In that attack, it remains unclear whether the air force detected the approaching aircraft on its radar since the rebels, known here as the L.T.T.E., were able to attack and escape unscathed.

The government said late on Monday that two separate inquiries were underway to determine whether there had been any lapses in security which may have helped the air strike.

“The security forces will now have to take into account the air threat factor of the L.T.T.E.,” Iqbal Athas, a defense analyst and a columnist with the Sunday Times newspaper here, said by email. “Now VIP homes, naval ships, frontline troops, ports, key military establishments all become vulnerable.”
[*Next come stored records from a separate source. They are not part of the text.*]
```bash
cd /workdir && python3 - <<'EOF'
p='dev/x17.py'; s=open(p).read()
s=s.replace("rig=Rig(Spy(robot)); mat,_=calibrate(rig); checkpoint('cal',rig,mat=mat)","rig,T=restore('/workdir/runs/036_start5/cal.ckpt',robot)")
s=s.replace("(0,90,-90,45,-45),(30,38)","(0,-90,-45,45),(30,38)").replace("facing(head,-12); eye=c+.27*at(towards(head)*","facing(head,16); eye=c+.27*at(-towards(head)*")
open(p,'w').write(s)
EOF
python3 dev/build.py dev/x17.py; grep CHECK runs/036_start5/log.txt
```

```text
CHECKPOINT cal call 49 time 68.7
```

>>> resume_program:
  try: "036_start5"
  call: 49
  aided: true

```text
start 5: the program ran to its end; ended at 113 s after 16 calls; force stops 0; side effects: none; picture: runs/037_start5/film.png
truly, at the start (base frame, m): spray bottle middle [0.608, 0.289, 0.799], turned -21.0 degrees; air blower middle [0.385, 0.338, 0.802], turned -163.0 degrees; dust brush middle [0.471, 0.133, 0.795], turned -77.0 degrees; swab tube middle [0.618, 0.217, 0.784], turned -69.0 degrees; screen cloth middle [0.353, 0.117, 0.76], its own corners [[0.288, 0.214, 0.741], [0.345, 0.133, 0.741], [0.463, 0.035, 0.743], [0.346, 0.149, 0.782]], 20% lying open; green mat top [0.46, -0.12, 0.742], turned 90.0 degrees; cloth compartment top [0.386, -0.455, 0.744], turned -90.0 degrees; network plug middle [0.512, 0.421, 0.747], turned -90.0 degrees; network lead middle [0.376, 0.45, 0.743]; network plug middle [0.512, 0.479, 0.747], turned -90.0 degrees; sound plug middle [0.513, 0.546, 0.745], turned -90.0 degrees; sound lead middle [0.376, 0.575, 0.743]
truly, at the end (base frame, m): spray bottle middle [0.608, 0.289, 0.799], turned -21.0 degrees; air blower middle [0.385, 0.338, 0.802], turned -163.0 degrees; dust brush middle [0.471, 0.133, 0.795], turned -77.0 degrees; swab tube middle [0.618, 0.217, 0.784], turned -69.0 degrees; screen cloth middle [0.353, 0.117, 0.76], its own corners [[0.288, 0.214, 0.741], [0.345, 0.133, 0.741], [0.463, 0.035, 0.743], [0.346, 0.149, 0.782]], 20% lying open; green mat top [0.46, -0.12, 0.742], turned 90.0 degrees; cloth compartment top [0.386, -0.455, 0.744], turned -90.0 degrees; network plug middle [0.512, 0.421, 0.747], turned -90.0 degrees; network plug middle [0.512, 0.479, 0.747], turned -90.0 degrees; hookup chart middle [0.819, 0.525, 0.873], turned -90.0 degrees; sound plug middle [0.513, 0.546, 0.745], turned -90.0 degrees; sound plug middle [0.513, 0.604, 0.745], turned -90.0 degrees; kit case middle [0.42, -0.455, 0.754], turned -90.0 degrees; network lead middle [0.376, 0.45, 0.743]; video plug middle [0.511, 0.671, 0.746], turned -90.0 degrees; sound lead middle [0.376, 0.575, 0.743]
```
The Tamil Tigers are a banned terrorist group in the United States, European Union, and elsewhere.

They were blamed for a suicide attack last year that narrowly missed the army chief, Lt. Gen. Sarath Fonseca. In that attack, a woman bomber managed to penetrate deep into the heart of the army headquarters in Colombo. The Tamil Tigers have taken responsibility for the suicide attack that killed the Indian Prime Minister, Rajiv Gandhi, in 1991.

Their back-to-back strikes this week follow a steady advance by the Sri Lankan military on rebel-held areas in the east, in what appears to be a bid to flush out Tamil Tiger bases along the country’s strategic eastern coast and reinstate government control there.

The government has been aided in its efforts by the emergence of a breakaway Tamil Tiger faction, known as the Karuna group, two years ago.

The renegade faction operates openly in government-held areas in the east. The government insists it has no control over it.

There is a political imperative to exercising control over the country’s eastern province.

The Tamil Tigers consider the east as part of their traditional Tamil homeland, whereas the ethnic Sinhalese-dominated government does not. Government officials have said they plan to hold elections in the east in the coming months.

In the meantime, the country’s east is suffering a dire humanitarian crisis caused by the conflict. In the last two months alone, fighting has driven an estimated 150,000 people from their homes. The total number of internally displaced people in the country today stands at more than 350,000.